Oral zinc could also be given to reduce dietary copper absorption. Zinc induces the production of metallothionein in the enterocytes, which binds to copper. When the intestinal cell dies, the metallothionein-bound copper becomes excreted through the faeces. Zinc also has antifibrotic and hepatoprotective properties. The recommended dose is 5mg/kg to 10mg/kg PO of elemental zinc q12h for 3 months, then 50mg PO q12h for maintenance.
Ursodeoxycholic acid (ursodiol) is a synthetic hydrophilic bile acid that changes the bile acid pool to less toxic hydrophilic bile acids. Ursodiol also increases bile acid-dependent flow, reduces hepatocellular inflammatory changes and fibrosis, and possibly has some immunomodulating and antioxidant effects.
Ursodiol may be useful as adjunctive therapy for the medical management of the initial stages of a gallbladder mucocele and/or in patients with chronic liver disease, particularly where cholestasis plays an important role. The dose for ursodeoxycholic acid is 15mg/kg PO daily.
Side effects are rare. Controversy exists about its use in the presence of a bile duct obstruction for fear of biliary rupture; however, some argue its use is safe, as ursodiol is not a prokinetic drug2,11.
Antibiotics are indicated for primary hepatic infections. The antibiotic choice should be based on the results from culture and sensitivity; however, empirical treatment with potentiated amoxicillin, cephalosporin or metronidazole has been suggested, while the results are pending, particularly if bacteria have been detected on bile cytology.
Colchicine has been used in people with chronic hepatitis and other types of liver fibrosis. This drug interferes with the deposition of hepatic collagen and also stimulates collagenase activity to break down deposited fibrous tissue in the liver. However, a lack of convincing data exists for humans and dogs with liver disease to support the benefits of colchicine.
Half of dogs and cats with liver disease have reduced glutathione concentrations (main antioxidant)13. Antioxidants with scientific basis for benefit include d-alpha-tocopherol (vitamin E), S-adenosylmethionine (SAMe), silymarin and N-acetylcysteine.
SAMe is an endogenous molecule synthesised by cells throughout the body. It is formed from methionine and ATP, in conjunction with SAMe synthetase enzyme, and is involved in cell replication and protein synthesis. It has a modulating influence on inflammation and plays a role as a precursor of glutathione in the hepatocyte. The recommended dose is 20mg/kg/day, generally given on an empty stomach.
A study investigated the amount of SAMe present in different supplements for veterinary use available in UK. The results revealed more than a threefold variation in the percentage of measured SAMe compared to the stated amount on the packaging and, therefore, one could argue the lack of response could be due to deficient supplementation. A trial with a different SAMe product could be considered prior to assuming lack of response14.

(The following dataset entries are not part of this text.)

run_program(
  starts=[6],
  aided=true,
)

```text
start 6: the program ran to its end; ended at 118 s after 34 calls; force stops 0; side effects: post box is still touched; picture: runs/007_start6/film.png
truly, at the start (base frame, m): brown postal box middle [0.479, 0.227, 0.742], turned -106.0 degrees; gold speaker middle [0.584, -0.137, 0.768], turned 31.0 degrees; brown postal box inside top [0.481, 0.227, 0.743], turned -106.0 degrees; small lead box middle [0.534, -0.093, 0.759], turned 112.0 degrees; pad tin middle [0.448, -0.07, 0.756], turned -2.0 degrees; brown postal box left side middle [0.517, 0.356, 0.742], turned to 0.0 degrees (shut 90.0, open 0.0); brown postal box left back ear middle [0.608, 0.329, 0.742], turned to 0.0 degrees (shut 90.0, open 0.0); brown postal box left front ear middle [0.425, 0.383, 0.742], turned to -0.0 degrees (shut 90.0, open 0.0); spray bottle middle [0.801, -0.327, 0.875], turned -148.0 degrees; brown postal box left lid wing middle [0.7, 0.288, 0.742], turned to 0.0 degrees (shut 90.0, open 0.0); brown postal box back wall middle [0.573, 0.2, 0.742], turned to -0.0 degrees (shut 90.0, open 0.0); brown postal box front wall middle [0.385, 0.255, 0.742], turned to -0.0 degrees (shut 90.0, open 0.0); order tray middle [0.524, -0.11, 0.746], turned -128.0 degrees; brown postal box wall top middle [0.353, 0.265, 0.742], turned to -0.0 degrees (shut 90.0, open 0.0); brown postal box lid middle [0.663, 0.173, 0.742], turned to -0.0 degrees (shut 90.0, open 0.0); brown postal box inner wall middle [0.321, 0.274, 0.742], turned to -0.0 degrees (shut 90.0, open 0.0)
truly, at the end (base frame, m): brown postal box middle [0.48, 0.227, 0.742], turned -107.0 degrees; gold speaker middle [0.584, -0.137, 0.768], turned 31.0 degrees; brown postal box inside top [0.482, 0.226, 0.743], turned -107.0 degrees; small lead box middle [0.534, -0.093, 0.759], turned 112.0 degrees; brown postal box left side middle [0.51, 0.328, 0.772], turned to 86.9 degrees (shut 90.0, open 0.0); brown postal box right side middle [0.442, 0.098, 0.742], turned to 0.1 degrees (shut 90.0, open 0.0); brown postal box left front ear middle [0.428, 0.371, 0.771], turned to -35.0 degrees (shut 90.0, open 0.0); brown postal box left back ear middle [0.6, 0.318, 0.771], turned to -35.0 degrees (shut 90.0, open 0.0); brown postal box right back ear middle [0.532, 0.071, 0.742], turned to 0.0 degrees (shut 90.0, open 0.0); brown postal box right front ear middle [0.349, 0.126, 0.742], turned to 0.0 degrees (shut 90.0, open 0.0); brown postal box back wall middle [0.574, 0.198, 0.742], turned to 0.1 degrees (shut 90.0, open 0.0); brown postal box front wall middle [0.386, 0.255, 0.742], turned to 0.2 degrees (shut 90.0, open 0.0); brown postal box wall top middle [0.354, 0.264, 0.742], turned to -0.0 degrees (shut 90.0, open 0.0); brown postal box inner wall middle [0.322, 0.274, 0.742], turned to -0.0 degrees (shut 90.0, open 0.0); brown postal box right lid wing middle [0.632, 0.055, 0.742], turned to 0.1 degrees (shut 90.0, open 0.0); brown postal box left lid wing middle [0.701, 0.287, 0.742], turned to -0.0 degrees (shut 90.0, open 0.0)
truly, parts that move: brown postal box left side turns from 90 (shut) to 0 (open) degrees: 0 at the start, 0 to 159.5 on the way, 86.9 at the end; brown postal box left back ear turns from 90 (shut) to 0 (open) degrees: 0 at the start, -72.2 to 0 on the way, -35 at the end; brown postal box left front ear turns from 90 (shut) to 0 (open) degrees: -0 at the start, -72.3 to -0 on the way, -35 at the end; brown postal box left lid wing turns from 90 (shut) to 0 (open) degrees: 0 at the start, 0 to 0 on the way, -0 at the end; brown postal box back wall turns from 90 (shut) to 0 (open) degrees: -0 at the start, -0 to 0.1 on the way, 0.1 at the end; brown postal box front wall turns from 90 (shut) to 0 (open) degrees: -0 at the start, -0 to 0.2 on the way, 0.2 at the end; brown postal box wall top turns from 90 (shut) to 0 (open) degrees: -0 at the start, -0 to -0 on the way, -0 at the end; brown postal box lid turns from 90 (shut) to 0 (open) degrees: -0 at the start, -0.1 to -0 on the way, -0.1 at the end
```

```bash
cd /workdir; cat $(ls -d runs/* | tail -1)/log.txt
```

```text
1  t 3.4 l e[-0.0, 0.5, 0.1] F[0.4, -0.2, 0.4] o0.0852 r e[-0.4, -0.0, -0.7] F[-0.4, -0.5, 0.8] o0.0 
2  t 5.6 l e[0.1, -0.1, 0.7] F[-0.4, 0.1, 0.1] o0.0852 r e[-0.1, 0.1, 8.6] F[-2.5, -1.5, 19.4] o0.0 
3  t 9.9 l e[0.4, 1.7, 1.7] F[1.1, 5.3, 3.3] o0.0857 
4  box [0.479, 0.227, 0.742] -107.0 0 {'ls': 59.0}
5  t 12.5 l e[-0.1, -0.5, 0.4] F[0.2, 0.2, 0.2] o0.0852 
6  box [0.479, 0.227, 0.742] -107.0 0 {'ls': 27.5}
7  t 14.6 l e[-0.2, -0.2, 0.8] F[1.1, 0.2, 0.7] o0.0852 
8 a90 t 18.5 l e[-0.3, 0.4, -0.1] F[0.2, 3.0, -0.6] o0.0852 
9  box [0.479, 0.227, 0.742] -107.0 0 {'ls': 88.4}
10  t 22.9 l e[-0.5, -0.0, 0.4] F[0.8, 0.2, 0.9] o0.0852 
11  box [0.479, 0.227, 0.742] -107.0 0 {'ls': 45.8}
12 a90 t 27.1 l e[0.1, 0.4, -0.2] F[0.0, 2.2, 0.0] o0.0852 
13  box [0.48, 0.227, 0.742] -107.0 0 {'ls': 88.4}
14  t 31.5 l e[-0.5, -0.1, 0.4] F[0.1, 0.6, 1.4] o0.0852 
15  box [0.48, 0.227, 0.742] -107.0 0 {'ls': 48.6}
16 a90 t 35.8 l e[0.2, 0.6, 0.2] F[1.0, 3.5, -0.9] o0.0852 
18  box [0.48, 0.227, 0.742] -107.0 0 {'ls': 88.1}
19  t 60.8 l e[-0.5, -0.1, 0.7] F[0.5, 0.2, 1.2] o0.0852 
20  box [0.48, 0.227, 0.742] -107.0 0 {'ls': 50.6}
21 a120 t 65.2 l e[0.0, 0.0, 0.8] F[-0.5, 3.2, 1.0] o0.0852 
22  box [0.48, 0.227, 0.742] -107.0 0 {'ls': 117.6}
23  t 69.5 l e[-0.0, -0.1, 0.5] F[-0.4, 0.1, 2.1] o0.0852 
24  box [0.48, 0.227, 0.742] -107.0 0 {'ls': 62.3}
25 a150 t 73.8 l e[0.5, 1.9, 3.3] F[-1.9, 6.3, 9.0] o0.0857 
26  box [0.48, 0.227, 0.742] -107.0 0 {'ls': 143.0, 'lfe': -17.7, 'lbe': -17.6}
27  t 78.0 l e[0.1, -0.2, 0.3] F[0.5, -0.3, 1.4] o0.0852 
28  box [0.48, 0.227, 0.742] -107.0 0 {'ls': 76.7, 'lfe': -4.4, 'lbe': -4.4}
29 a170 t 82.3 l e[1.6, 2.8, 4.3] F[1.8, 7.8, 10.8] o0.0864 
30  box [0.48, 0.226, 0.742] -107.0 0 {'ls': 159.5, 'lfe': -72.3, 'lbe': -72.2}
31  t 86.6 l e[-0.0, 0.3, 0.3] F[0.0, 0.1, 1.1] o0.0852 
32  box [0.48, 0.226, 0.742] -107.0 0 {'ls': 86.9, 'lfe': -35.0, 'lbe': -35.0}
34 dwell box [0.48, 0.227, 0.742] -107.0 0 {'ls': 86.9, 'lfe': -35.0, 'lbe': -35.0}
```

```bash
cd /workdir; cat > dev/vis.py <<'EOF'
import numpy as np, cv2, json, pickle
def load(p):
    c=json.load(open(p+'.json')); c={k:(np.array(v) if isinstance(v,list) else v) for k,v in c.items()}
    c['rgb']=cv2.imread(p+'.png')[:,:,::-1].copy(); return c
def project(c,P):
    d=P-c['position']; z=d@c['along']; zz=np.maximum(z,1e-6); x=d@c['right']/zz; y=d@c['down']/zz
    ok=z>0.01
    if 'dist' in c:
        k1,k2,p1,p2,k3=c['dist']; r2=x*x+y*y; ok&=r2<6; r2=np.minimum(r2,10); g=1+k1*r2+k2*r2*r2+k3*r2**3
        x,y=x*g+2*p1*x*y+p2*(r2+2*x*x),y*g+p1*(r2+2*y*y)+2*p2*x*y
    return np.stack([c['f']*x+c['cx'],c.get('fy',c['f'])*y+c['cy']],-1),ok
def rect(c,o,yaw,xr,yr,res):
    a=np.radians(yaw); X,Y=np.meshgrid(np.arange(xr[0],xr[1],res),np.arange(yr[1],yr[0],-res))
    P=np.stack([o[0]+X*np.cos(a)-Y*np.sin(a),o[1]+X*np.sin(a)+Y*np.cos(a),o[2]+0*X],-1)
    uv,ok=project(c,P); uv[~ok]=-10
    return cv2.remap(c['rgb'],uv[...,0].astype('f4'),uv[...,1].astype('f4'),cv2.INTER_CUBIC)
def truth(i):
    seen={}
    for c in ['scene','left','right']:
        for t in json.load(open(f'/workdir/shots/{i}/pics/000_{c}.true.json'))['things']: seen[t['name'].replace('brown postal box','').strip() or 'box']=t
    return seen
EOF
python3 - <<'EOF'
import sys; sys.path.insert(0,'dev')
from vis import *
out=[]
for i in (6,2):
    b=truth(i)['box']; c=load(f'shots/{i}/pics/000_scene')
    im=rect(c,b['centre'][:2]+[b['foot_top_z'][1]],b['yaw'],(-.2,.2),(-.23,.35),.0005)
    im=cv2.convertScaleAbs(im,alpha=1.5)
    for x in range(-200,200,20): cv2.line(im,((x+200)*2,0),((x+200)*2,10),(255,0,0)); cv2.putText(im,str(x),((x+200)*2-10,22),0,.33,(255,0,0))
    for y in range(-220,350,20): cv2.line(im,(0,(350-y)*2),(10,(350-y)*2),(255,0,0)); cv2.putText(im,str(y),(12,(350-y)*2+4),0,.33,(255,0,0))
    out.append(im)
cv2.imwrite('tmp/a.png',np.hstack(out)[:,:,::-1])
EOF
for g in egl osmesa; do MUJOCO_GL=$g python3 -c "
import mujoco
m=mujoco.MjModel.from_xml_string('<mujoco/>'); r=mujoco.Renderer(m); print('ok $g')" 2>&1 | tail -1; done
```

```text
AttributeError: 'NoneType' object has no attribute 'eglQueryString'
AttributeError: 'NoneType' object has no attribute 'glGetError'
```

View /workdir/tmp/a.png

The remainder of supportive therapy consists of treating secondary complications of liver disease, such as hepatic encephalopathy, gastrointestinal ulceration and ascites (Table 1).
Inappetence and anorexia are very common in patients with liver disease, particularly cats. If anorexia has been present for more than three days, placement of a feeding tube should be considered.
The diet chosen should not be protein-restricted, unless the patient has clinical signs of hepatic encephalopathy. In addition, a high carbohydrate and moderate fat content is important to supply caloric needs. There is evidence the addition of fibre (psyllium) may have beneficial effects in patients with liver disease, similar to lactulose15. Most formulated “liver diets” have lower copper concentrations and are often supplemented with additional zinc to decrease further absorption of copper in cases with a copper hepatopathy.